Rasanya, mau guling-guling di lantai kelas

Mau makan meja sekolah, mau memukul AC

Tapi, nggak jadi…

Al hasil, hanya bisa menatap kosong wajah guru di depan kelas saya, kosong sehingga tertidur, eh enggak deng , saya tetap membuka mata dengan perasaan terbebani,

 

Semua ini berawal dari, ketika negara api datang membawa guru kimia menyerang kelas saya :

 

**********

“ Nadilla, sini to neng “ kata guru saya, yang akrab di sapa bu Wahyu, logat solo nya kental sekali

Nadilla teman saya yang namanya merasa di panggil menghampiri bu Wahyu dengan degup jantung yang kencang, mungkin sangking kencangnya dapat membuat gempa kecil di kelas saya. Oke berlebihan.

“Kamu kenapa to neng, nilaimu ini remed terus , ndak bagus-bagus “ ucap bu Wahyu

Kami sekelas termasuk saya langsung cenggo, dalam hati “perasaaan kita satu kelas ini emang semua remed deh “

Nadilla terdiam, bingung mau jawab apa

Lalu bu wahyu mengamati daftar nilai, mencari mangsa selanjutnya ,Saya hampir mau loncat dari kelas

Dan…….. da…..da…..dannnnn……

 

“Vera”

“April “

Kamu juga maju.

 

Puf! Setidaknya nama saya selamat kali ini, jadilah teman saya bertiga menajdi korban , bu Wahyu meminta mereka untuk memberi tahu orang tua, bu Wahyu ingin bicara pada orang tua mereka.

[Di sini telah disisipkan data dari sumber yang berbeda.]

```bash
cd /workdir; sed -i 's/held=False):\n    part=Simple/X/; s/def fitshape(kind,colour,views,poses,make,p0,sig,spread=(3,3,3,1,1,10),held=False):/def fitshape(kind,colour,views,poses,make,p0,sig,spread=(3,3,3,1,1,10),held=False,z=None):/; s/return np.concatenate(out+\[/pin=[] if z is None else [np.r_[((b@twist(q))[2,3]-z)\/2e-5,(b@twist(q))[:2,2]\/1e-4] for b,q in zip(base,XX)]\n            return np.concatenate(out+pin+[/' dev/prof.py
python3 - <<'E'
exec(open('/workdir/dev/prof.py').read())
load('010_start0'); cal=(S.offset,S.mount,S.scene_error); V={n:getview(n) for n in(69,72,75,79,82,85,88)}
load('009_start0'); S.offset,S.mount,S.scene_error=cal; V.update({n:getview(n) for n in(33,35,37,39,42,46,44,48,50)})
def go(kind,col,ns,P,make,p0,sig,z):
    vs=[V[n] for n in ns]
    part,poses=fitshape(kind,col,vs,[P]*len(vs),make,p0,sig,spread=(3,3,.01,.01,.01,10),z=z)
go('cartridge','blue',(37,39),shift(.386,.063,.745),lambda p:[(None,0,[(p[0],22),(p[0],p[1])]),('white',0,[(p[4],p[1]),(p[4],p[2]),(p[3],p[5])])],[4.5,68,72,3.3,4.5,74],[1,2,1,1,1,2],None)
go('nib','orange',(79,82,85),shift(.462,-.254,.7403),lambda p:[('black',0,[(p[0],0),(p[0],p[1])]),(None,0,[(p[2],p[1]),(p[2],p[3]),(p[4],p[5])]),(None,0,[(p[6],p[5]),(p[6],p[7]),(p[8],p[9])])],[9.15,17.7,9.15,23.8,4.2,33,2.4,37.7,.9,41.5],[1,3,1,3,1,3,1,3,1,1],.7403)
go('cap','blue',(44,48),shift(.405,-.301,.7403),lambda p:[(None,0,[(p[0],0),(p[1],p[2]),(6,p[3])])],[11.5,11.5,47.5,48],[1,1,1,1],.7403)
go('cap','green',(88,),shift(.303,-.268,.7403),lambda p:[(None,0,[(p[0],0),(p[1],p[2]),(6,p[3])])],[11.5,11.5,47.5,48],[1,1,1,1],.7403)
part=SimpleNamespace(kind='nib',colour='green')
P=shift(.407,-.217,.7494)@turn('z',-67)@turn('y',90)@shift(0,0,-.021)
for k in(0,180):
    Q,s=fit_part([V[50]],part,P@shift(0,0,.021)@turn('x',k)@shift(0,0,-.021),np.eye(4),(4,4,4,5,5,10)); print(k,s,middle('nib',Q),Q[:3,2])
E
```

Saya dan teman-teman yang duduk bukan merasa lega atau bahakan senang setidaknya bukan nama kami yang di panggil, tentu tidak !

Justru kami merasa ada beban yang akan menghampiri, saya diam menatap pelajaran kimia dengan kosong.

Seandainya ada yang menyalakan lagu MP3 “ayat-ayat cinta” mungkin lebih klasik, saya akan seperti Maria yang menulis buku hariannya di pinggir sungai Nil dengan mata yang kosong.

Anak jurusan Ilmu alam tahu, jika nilai jurusan buruk, maka kami akan di tendang ke jurusan sosial.

Saya sudah kecemplung jauh di ilmu alam, sudah enak dengan teman-teman kelasnya, sudah menemukan semangat belajar, setelah berbulan-bulan saya menangis dalam hati di jurusan ini, tetapi sekarang saya sudah betah.

 

Dan beban saya juga adalah, ternyata kembali ke sistem reguler itu bikin sesak fikiran, belajar dari sistem IP yang sudah di terapkan lalu tiba-tiba di hapuskan dan menggulang kembali pelajaran, membuat saya dan teman-teman bingung mati-matian, kelagapan dengan pelajaran lama. Kami belum bisa beradaptasi, di tamabh guru-guru yang banyak ganti, dan juga semester ini kita banyak sekali tugas dan tanggung jawab sebagai senior..

 

Dan rasa sayang saya di jurusan ini, tentulah ada perjuangan yang harus saya hadapi, lahir dengan kemampuan otak yang jomplang sebelah, membuat saya harus mengajak bekerja sama otak kiri, mengajak bekerja sama otak kanan saya yang terlalu aktif.

Dan saya mendadak menajdi teringat novel : NEGERI LIMA MENARA

Tentang perjuangan bang Fuadi di sekoalh yang dulu dia tidak cintai menjadi dia rindukan,

Lagi juga, saya gak mungkin mnegecewakan orang tua saya terutama Mama, yang kesekian kalinya.

Mama, kayaknya aku ngeselin ya tiap hari ?

Aku minta doa ya ma, aku berjanji akan terus mengalahkan rasa malas menuntut ilmu…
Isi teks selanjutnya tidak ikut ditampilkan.